Em todo o dever há um ter de ser, que é o seu aspecto imperativo ou prescritivo, e um "ser quê", que é o seu aspecto descritivo ou conteudal. Separar o "dever" do "ter de ser" só pode ser feito neste sentido de separar a ordem dada, do conteúdo informativo dessa ordem. É isso que Irene Borges-Duarte não clarifica. O dever não se converte num "não poder não querer": ele já é, na sua génese, um "não poder não querer".

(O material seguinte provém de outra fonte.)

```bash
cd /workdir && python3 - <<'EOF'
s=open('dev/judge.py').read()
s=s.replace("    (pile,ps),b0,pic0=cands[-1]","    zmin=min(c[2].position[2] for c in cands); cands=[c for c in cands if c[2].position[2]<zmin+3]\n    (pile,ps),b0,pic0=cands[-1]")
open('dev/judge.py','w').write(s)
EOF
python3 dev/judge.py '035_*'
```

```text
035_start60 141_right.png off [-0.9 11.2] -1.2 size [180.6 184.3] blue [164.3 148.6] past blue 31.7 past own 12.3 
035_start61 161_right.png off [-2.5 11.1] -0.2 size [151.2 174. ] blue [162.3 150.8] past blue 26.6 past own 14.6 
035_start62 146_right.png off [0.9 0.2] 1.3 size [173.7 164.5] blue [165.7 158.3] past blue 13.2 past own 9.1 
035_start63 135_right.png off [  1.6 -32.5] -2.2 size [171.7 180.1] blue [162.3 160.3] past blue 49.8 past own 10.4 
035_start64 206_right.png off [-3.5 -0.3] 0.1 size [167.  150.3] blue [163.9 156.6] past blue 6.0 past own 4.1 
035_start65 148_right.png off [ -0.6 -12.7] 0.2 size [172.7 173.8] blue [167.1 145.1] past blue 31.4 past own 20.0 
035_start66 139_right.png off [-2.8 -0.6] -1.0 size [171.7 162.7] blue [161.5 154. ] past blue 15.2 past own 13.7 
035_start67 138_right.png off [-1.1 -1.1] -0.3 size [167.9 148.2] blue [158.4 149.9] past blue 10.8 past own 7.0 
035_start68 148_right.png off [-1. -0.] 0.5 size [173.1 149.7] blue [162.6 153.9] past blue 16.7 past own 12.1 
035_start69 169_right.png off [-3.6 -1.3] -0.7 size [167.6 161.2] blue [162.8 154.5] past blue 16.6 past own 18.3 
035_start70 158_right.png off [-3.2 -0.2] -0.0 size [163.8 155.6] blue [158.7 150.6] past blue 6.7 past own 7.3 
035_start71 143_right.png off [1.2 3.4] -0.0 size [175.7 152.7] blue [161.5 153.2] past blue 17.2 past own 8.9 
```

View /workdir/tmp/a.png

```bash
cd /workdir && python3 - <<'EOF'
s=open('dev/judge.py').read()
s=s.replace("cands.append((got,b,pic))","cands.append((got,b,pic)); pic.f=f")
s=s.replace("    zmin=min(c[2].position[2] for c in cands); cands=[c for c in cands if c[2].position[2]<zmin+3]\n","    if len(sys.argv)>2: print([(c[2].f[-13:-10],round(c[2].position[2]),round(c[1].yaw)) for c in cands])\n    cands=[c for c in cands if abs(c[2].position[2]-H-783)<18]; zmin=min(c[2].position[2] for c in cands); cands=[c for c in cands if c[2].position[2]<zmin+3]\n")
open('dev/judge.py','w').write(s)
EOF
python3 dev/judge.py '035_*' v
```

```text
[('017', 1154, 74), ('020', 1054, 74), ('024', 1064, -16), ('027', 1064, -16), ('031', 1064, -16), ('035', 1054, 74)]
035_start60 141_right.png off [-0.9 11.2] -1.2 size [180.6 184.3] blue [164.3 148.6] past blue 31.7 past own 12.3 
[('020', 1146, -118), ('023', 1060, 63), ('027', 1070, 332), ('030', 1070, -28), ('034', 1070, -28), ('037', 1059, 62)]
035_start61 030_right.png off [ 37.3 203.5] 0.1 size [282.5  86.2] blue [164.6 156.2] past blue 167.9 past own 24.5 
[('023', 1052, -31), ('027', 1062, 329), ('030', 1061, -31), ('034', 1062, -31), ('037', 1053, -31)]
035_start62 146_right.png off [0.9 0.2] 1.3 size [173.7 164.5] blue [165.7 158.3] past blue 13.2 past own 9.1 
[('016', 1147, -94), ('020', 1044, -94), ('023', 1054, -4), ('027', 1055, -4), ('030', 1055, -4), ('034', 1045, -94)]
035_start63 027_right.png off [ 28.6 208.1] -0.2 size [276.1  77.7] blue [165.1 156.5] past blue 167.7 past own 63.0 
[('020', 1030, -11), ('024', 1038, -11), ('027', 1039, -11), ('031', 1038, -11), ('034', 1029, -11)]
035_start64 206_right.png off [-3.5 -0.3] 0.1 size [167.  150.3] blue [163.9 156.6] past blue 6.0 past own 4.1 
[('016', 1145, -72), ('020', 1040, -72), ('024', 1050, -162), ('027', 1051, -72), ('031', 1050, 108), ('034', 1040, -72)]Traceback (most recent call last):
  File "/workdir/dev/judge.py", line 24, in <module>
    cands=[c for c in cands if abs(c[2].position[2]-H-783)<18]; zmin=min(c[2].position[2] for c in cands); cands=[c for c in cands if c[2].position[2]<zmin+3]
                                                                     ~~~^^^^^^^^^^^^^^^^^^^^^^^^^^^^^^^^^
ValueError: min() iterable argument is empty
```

Na verdade, dizer, por exemplo, ao ver uma situação de atropelamento «Tens de ligar já ao 112 para vir buscar aquele ferido que está ali na estada, caído e inanimado» é o mesmo que dizer «Deves ligar já ao 112 para vir buscar aquele ferido que está ali na estada, caído e inanimado». Não há diferença entre o ter de e o deves, enquanto imperativo.

 

Não me parece correcta a asserção acima explanada: «A mesma força constringente da "natureza" da nossa razão ordena e obriga, num caso, a agir (domínio práxico), no outro a conhecer (domínio teórico) algo como objecto da experiência. Mas em ambos casos, tem de ser assim!» ». O conhecer, como objecto da experiência, não é um mecanismo formal necessário, é uma apreensão da máxima isto é do princípio subjectivo moral existente em cada indivíduo. Ora este princípio é contingente, é variável de pessoa a pessoa e repousa no sentimento ou na racionalidade senciente - tese que Kant não perfilha nem desenvolve, o que põe em evidência a fraqueza da sua doutrina, como muito bem apontou no século XX Max Scheler, o grande teórico alemão da ética material de valores a priori. Por conseguinte, em ambos os casos não tem que ser assim, ao contrário do que diz Irene Borges-Duarte. A razão não prescreve a máxima, recebe-a e universaliza-a. A máxima não tem que ser assim, é uma escolha (sentimental) de cada indivíduo.

 

Por outro lado, - aspecto que Irene Borges-Duarte não aborda - o "tem de ser" não é exclusivo do imperativo categórico: está presente no imperativo hipotético, ao qual subjaz o determinismo natural que condiciona o corpo e o conforto material de que necessita. Exemplo do imperativo hipotético do vendedor de enciclopédias: «Tens de vender o maior número de enciclopédias possível às pessoas porque tens as prestações da casa e do carro e a alimentação a pagar, para sobreviveres, e tens de persuadir as pessoas de que necessitam de comprar essas enciclopédias, mesmo que o conteúdo destas não ofereça a qualidade necessária e de nada sirva aos compradores, que são para ti meios de enriqueceres e sobreviveres.»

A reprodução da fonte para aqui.